II. A Funny Thing Happened On the Way to Central
ENGINE 251, EAST CITY-CENTRAL CITY RAIL LINE, 9 MARCH, 1917
Pleasant, idyllic countryside vistas passed along the outside of my window as I yawned in boredom. This was my first time away from East City. Hell, it was the first time I was away from the orphanage for any more than a few hours. But I had a goal, and nothing was going to stop me. Not even an act of Being X.
Though maybe boredom might slow me down somewhat. I yawned again as I shook my head and slapped my cheeks in an attempt to stay up. Six years of hard work reading up everything I could about alchemy and I was going to be set back by taking a nap on a train. To be fair, Central was hardly the closest place there was, so it was only understandable that the trip would take a couple of days.
In the meantime, there was literally nothing left to do. If I reviewed my notes and experiments yet again, I could end up suffering from a mental block later down the road. Most cram school teachers would advise taking an occasional rest from reviewing before taking an exam, lest your brain melt from over exhaustion. And so, the best course of action would be to take a break while I could. The exam was indeed still a few weeks away, even after I would arrive in Central, so there was plenty of time to just let my mind wander before getting back to my studies.

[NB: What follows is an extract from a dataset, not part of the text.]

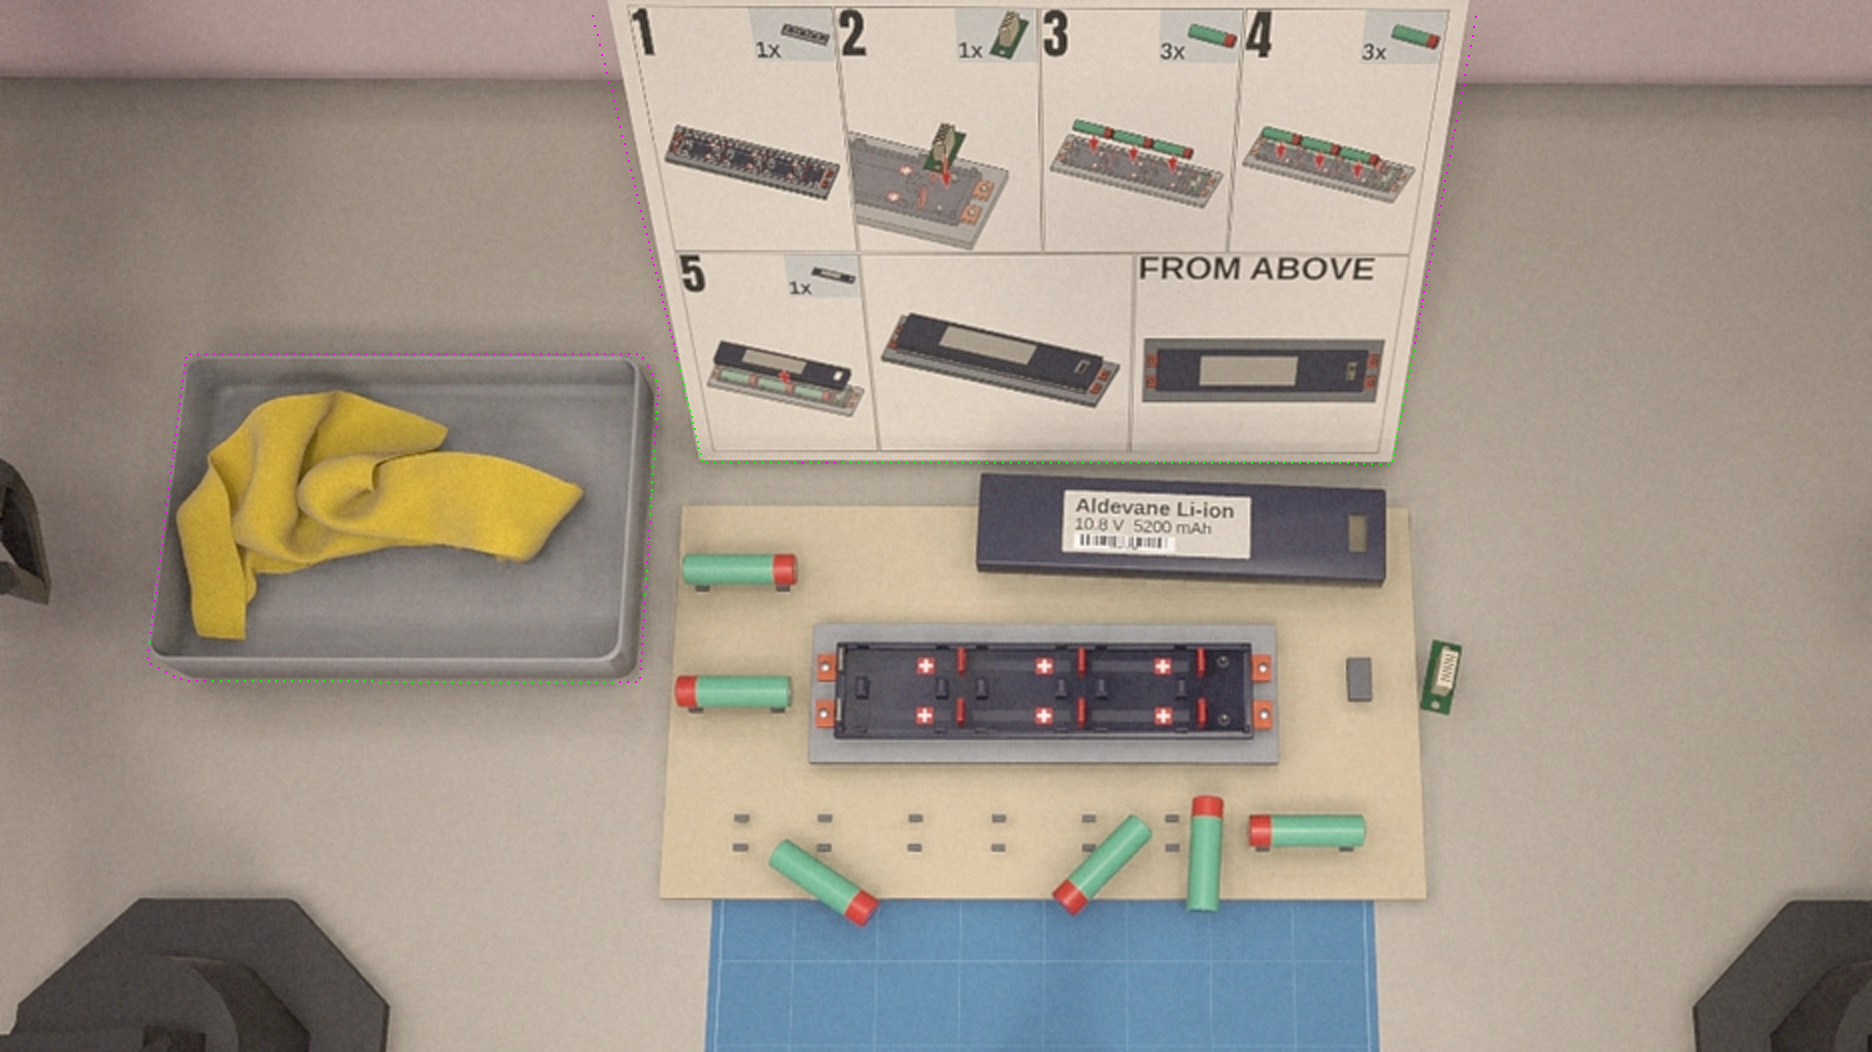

Staring outside, I'd recall that fateful day over nine years ago, when a subway train killed me, and how that bastard Being X decided to screw around with my life. I'd sworn to not give in to his plot, and to rise from the ashes like a phoenix in brilliance. The simplest way to disprove his asinine theory was to make sure my life was as comfortable as possible.
There were a few close calls. When I was five years old, there was rioting in a small east sector town called Lior. The military quelled it, but some religious lunatics working for some priest named Father Cornello successfully staged a bombing in East City. It was a block from the orphanage, and a piece of a building that had been destroyed landed three feet away from me.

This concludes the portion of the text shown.